Los milagros no existen, la calidad es proporcional a los recursos que se emplean y si se pretende hacer una consulta médica en menos de diez minutos, sin respetar la más elemental metodología reconocida desde hace más de un siglo, alguien tiene que pagar: el enfermo. Hay muchos ejemplos; pretender gastar lo mismo para el 75% de la población que para el 100%, como se hizo cuando se quiso universalizar la sanidad, alguien tiene que pagar ese 25% más de población: el enfermo; si al mismo presupuesto de asistencia sanitaria se añaden nuevos hospitales, alguien tiene que pagar los gastos de esos nuevos hospitales: el enfermo; si se pretende ser más eficaz privatizando la sanidad alguien tiene que pagar los beneficios de la empresa privada: el enfermo; si el nuevo plan universitario de Bolonia tiene gasto cero, alguien tiene que pagar la formación de las nuevas estructuras: el estudiante para médico; si los llamados hospitales universitarios están dirigidos por pretendidos economistas, alguien tiene que pagar su incapacidad e inexperiencia docente: el estudiante para médico; si las facultades de medicina se masifican (es mejor estudiar que apuntarse al paro), las malas prácticas hospitalarias de los estudiantes se empeoran en ambulatorios de dudosa capacidad docente…
Todo viene de la picaresca ancestral de quien no tiene formación ni experiencia pero, por ocupar un puesto de pretendida responsabilidad, se siente obligado a ser original. La ignorancia es atrevida y una desgracia pero no una deshonra, porque estoy seguro de que ellos mismos creen que si han sido nombrados es porque sus ideas son geniales, cuando la realidad es que quien le nombró es tan ignorante y tan autocrítico como él.
En la sanidad española, un buen día, alguien descubrió que algunos estadounidenses eran muy sabios y tenían un método de enseñanza médica que había que imitar y nació la enseñanza MIR. Todo funcionaba porque había un programa teórico y práctico que se podía desarrollar en los mismos sitios que hasta entonces lo hacían las Escuelas Nacionales de Especialidad, los Servicios de los Hospitales Universitarios.
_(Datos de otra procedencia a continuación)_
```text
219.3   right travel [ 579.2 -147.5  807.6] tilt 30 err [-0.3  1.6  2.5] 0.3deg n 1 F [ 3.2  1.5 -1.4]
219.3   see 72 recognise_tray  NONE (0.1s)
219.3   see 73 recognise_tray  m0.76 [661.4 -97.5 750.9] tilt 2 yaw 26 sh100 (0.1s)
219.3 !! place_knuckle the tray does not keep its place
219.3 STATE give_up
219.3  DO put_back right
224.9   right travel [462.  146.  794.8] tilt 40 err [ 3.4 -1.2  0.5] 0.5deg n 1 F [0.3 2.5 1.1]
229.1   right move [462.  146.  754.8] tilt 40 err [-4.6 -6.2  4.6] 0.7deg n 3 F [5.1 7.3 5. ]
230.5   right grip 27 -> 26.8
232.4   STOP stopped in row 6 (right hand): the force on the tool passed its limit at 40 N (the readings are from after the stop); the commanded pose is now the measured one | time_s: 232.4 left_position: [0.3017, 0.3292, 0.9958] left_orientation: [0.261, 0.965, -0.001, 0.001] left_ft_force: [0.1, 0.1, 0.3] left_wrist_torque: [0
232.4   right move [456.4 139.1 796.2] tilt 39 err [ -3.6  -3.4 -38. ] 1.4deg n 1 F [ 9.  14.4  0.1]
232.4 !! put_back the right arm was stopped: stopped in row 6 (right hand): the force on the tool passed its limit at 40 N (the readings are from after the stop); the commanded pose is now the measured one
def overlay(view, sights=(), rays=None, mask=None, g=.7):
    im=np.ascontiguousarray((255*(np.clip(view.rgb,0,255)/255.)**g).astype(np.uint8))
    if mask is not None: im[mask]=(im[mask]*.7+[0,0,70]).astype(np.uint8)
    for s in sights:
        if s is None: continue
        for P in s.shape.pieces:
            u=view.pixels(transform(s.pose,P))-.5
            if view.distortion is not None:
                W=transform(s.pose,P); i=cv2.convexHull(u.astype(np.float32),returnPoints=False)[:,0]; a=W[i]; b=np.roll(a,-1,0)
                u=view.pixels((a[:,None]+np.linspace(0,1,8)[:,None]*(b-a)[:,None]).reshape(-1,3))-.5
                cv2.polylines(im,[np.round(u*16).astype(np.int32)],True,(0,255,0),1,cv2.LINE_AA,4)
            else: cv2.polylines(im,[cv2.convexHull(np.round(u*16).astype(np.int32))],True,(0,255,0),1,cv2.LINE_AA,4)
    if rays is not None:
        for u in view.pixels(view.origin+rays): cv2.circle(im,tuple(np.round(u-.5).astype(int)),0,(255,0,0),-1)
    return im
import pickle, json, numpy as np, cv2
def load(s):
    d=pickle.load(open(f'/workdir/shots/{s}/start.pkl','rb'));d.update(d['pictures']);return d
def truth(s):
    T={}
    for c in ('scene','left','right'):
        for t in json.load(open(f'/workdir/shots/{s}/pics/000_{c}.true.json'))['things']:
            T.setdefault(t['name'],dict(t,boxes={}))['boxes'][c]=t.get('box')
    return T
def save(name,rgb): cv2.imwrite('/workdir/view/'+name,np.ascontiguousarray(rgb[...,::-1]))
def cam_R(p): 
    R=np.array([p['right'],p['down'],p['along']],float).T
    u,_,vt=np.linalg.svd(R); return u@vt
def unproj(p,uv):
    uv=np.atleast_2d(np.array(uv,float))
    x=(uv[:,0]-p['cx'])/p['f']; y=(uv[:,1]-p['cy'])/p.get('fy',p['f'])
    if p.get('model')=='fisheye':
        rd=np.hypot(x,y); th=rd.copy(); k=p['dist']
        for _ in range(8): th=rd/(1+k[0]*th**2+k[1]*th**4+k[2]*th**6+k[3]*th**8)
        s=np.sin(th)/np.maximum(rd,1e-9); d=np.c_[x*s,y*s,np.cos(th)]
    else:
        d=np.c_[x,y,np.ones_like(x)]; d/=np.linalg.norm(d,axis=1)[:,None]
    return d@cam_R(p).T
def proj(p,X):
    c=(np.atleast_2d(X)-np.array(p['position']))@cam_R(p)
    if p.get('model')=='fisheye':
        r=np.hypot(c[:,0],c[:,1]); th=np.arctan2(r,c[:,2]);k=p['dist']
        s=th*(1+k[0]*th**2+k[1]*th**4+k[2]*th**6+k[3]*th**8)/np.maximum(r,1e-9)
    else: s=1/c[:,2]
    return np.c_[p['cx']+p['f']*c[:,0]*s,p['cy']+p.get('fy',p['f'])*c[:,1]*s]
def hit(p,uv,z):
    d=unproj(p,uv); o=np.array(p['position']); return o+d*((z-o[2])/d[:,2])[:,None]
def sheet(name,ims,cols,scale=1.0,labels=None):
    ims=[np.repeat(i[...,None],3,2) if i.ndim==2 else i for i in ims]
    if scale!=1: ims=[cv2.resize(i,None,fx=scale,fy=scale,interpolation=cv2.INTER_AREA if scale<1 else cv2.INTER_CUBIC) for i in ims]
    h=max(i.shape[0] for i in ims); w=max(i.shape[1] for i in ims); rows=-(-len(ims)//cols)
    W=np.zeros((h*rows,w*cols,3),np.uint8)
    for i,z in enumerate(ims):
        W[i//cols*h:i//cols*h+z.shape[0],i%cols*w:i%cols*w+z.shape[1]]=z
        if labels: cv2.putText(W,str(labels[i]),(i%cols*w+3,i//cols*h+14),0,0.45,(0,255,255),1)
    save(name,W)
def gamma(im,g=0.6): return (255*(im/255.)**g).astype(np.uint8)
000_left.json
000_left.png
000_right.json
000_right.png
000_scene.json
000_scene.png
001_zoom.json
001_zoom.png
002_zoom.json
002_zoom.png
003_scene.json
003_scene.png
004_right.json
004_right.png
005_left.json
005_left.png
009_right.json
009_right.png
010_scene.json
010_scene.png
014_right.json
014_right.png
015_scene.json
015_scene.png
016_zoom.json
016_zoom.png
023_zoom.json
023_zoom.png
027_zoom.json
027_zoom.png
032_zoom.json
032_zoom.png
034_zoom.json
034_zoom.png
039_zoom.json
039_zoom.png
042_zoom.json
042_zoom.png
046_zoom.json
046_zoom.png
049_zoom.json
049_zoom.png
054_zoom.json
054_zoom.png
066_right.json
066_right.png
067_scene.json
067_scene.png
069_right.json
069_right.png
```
Se tenía a los enfermos, a los profesores, a la infraestructura hospitalaria y no había más que respetar la sistemática impuesta por un examen de entrada que limitara el número necesario de médicos del país y el control anual del cumplimiento del programa, por la Comisión Nacional de Especialidades, que garantizara la calidad docente en los centros considerados de élite.
Todo era perfecto, no se diferenciaba del sistema anterior más que en el examen de entrada pero siempre es estimulante ofrecer innovaciones, aunque sean aparentes, y durante años los servicios hospitalarios se volcaron en la enseñanza MIR, no solo por la vocación y generosidad habitual de cada experto sino también por la posible mejora del prestigio de dicho servicio.
Pero he aquí que algún ideólogo pensó que esos centros de élite no podían ser administrados por expertos sanitarios sino que tenían que seguir las llamadas normas empresariales. Con mucha delicadeza, el jefe de servicio, el jefe de sección, el adjunto y cuantos sabían de medicina y docencia pasaron a ser testaferros que se responsabilizaban de los errores pero no de las decisiones. Claro, esa picaresca tiene una inercia de algunos años pero al final ha terminado, como las antiguas Escuelas Universitarias de Especialidad, con certificados que no explican que, en el mejor de los casos, los expertos responden a las dudas del médico en formación cuando tiene tiempo libre, pero en el peor, como la administración es mercantilista él también lo es, y pide que se reconozca su labor, se discuta su opinión y se cumpla con el principio bíblico de “quien trabaja debe de ser remunerado”. La historia de los profesores honoríficos ni funciona ni funcionará, como no funciona ni funcionará la economía del engaño.